Art 364b
November 25, 1969
I am changing the subject of the Art 364b seminar to: The Image of Women in the 19th and 20th Centuries. I have become more and more involved in the problem of the position of women during the course of this year and think it would make a most interesting and innovative seminar topic, involving materials from a variety of fields not generally included in art historical research. This would be a pioneering study in an untouched field. Among fields and areas to be included might be:
1. Woman as angel and devil in 19th century art
2. The concept of the nude through history with special emphasis on 19th and 20th century (anatomy; must a nude be a female? What is shown and what is not shown)
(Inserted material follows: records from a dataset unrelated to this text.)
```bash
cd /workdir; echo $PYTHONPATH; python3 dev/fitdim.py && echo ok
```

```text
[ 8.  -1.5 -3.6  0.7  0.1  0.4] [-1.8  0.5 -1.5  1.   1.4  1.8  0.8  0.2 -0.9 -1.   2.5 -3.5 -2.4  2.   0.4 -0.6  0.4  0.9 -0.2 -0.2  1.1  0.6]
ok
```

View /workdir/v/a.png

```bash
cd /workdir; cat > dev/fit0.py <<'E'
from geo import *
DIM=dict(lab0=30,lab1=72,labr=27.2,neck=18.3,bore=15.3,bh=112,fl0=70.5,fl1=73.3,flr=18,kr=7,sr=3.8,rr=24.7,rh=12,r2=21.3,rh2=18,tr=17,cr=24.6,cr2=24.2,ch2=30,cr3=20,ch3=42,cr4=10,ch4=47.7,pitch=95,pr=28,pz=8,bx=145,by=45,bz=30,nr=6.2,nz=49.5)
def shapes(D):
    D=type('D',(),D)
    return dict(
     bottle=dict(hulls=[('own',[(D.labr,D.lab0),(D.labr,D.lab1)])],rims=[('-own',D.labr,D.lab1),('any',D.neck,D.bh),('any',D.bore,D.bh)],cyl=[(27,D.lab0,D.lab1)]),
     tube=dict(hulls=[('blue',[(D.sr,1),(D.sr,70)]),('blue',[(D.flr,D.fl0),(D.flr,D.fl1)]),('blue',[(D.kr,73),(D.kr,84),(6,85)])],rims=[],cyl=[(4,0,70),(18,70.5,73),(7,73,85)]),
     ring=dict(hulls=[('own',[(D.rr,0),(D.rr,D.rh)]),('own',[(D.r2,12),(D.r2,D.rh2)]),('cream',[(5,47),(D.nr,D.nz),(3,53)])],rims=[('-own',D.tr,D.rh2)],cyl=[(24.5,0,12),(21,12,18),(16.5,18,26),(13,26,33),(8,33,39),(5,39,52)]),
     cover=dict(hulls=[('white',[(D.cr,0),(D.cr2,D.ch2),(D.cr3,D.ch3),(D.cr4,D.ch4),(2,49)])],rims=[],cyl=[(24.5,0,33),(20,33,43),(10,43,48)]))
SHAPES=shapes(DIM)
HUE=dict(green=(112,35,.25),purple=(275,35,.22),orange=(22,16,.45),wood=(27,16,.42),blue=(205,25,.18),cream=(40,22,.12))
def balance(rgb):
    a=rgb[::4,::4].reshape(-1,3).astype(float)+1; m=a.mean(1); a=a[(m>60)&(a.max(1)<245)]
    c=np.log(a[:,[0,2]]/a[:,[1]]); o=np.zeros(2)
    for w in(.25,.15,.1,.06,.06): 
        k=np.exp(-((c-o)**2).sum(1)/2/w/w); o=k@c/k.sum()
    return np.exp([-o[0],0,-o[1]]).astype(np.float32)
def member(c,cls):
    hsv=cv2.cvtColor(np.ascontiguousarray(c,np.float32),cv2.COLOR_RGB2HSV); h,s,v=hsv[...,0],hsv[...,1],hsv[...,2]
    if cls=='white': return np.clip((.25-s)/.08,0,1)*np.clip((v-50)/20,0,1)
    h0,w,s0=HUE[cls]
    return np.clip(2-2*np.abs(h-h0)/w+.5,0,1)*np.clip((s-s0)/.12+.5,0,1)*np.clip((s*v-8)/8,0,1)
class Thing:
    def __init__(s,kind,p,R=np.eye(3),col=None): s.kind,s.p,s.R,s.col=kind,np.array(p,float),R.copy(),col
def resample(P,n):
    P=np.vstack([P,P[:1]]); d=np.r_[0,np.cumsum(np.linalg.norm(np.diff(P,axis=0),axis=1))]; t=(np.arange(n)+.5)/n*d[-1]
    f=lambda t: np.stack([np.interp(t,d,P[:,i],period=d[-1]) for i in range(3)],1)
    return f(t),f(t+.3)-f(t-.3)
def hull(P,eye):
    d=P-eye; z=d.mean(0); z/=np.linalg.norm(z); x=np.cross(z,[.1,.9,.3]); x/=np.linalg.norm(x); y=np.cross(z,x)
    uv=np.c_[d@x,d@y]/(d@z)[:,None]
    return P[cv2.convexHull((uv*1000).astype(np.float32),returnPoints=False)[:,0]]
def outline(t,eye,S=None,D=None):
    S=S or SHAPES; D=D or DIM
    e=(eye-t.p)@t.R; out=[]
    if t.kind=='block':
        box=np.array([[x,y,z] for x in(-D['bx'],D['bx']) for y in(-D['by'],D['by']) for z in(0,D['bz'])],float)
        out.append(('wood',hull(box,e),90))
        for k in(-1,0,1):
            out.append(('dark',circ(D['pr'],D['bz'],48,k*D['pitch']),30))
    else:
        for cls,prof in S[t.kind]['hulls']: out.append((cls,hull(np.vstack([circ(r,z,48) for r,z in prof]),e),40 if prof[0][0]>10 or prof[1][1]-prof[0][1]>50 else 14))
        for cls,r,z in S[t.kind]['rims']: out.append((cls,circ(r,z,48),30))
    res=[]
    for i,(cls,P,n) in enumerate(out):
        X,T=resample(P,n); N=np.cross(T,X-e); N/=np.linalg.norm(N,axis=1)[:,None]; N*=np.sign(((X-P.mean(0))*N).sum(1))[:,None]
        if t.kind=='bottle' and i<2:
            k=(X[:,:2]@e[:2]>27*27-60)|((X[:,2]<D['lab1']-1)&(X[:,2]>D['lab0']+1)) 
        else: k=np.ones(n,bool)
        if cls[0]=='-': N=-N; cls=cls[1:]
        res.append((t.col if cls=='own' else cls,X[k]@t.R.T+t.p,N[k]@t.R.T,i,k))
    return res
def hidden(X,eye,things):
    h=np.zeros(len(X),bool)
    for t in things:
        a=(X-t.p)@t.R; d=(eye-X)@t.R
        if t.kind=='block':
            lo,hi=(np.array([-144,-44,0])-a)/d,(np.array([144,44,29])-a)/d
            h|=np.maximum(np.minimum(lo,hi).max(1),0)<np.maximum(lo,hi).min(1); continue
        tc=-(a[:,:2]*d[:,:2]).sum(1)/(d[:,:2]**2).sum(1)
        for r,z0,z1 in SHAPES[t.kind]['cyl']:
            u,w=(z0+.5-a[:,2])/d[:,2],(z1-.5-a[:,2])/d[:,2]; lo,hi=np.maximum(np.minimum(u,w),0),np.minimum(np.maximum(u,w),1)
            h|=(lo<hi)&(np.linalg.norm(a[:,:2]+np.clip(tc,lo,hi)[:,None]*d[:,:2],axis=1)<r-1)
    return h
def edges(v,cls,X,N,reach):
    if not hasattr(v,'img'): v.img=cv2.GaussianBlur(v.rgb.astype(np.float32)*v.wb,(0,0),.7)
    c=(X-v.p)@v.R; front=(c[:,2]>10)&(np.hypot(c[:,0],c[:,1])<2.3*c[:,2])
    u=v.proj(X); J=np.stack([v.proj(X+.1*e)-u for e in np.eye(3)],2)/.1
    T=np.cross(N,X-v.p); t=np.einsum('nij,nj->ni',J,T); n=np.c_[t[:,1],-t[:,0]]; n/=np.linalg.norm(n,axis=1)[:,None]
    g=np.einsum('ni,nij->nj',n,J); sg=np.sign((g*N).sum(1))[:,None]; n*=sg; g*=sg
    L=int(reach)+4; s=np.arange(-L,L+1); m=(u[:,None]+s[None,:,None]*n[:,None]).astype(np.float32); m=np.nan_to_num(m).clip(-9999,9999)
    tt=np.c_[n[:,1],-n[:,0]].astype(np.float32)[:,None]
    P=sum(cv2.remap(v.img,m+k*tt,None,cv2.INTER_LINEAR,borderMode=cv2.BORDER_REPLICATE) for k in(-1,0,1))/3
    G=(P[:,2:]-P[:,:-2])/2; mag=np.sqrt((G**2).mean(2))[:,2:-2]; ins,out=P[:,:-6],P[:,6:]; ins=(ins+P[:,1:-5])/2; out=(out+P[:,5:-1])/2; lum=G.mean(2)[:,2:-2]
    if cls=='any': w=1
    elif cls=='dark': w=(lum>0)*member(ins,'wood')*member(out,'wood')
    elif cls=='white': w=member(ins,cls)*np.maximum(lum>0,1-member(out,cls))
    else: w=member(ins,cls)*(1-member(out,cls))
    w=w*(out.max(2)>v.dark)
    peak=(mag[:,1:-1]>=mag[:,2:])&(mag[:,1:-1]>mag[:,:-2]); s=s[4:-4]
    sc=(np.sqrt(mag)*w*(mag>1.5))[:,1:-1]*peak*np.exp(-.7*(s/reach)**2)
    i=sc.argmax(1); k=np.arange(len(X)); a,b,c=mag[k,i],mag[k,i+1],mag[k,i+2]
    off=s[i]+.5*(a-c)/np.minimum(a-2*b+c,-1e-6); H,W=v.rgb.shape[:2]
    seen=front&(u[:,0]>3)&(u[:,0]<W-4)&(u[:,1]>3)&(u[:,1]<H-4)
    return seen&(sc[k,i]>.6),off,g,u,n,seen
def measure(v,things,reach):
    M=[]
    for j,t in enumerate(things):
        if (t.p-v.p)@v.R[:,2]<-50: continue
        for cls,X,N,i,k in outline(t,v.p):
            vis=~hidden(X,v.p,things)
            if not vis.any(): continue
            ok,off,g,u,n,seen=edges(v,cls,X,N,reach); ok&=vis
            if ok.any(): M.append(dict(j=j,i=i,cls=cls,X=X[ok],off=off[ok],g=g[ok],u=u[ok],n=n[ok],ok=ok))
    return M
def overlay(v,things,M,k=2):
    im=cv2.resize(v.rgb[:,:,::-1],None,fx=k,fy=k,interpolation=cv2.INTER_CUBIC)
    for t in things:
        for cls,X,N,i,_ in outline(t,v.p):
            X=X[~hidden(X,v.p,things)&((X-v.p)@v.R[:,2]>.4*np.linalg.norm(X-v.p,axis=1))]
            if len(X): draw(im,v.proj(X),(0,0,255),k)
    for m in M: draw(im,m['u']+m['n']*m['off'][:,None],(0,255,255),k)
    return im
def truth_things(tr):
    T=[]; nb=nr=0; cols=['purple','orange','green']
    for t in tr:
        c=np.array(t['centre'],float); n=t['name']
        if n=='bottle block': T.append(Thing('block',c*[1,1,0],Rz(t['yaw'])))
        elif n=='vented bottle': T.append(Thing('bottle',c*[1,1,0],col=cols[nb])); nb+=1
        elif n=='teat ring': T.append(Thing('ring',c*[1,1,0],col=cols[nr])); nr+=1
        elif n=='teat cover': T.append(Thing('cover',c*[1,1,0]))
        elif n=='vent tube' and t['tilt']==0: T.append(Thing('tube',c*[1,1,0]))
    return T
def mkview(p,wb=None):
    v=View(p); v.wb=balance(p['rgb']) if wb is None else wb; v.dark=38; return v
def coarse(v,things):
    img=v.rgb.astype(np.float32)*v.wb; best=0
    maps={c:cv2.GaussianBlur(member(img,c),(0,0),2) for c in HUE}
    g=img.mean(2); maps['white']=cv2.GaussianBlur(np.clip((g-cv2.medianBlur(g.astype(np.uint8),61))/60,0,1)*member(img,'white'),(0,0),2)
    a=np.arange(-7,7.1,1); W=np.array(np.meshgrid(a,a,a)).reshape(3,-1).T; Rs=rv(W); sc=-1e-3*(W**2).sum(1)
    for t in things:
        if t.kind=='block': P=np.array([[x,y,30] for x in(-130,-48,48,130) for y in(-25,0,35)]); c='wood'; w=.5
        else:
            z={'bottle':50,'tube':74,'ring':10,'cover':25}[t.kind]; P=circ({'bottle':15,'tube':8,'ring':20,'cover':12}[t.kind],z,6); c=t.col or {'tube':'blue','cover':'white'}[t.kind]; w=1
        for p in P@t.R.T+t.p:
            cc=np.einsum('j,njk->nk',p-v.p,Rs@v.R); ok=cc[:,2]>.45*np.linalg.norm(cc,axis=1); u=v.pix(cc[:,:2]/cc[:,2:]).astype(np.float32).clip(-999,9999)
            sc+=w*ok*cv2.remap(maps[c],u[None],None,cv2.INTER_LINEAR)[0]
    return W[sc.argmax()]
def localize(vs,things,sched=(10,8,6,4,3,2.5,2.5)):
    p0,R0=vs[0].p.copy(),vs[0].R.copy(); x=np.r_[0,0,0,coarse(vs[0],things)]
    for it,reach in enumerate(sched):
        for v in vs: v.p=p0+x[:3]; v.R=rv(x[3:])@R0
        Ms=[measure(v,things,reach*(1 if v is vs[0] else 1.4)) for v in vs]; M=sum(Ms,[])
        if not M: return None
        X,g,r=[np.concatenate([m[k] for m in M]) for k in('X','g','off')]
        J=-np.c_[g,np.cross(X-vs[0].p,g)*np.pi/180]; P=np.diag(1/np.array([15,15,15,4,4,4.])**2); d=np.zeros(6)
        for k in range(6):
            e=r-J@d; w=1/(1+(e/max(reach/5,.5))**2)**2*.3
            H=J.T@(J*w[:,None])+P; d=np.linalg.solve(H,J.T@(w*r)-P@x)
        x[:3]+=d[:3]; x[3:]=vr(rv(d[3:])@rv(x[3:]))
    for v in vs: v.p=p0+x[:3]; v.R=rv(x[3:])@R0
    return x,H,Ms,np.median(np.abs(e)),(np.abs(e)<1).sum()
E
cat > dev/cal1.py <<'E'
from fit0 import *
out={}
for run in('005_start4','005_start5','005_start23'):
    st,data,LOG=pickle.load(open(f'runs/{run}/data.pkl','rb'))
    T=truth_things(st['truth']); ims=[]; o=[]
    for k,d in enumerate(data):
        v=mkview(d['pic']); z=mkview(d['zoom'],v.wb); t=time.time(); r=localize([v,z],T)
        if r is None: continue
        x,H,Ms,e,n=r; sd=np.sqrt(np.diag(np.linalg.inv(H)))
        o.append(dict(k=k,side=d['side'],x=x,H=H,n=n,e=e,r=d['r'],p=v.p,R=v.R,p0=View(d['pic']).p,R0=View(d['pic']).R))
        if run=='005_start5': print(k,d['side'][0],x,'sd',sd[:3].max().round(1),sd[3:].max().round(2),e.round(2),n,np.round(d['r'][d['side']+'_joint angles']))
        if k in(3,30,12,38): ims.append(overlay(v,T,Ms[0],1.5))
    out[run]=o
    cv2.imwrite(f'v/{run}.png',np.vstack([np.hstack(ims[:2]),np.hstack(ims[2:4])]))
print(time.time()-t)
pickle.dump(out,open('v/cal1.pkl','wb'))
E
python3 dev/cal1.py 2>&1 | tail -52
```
3. Pornography and sexual imagery
4. The social significance of costume
5. Social realities and artistic myths (i.e. women working in factories and the Birth of Venus in the Salons)
6. Advertising imagery of women
7. The theme of the prostitute
8. The Holy Family and the joys of domesticity (imagery of the secular family as nexus of value in bourgeois art in the 19th century)
9. Socially conscious representations of lower class women (almost always in “low” art rather than “high”)
10. Freudian mythology in modern art; Picasso and surrealism
11. Matisse and the “harem” concept of women
12. Women as artists
13. The Vampire woman in art and literature (in relation to social, psychological and economic factors)
14. Women in Pre-Raphaelite painting and Victorian Literature
Most of this territory – and a great deal more – has never been touched. It would involve work in history, sociology, psychology, literature, etc.
Linda Nochlin Pommer
Looking back from the vantage point of almost a quarter of a century, I am struck by the remarkable combination of ambition and naiveté characterizing the project. Did I really think I could cover all those topics in the course of a single semester? Why did I confine “women as artists” to a single class? (Actually, there were several sessions on women artists in the class as it was taught.) And why was I so fixated on the Vampire woman? Alas, since I have never kept a diary and only minimal evidences of that first seminar remain in my keeping, I cannot answer specific questions about what I had in mind. My fuzziness about these issues is a poignant reminder to historians about the unreliability of witness accounts, especially when the witness is identical with the historian in question. Nevertheless, I am struck by the fact that many of these topics have continued to be of major importance to feminist art historians and critics, and, equally, that they have served as the basis for much of my own work in years to come.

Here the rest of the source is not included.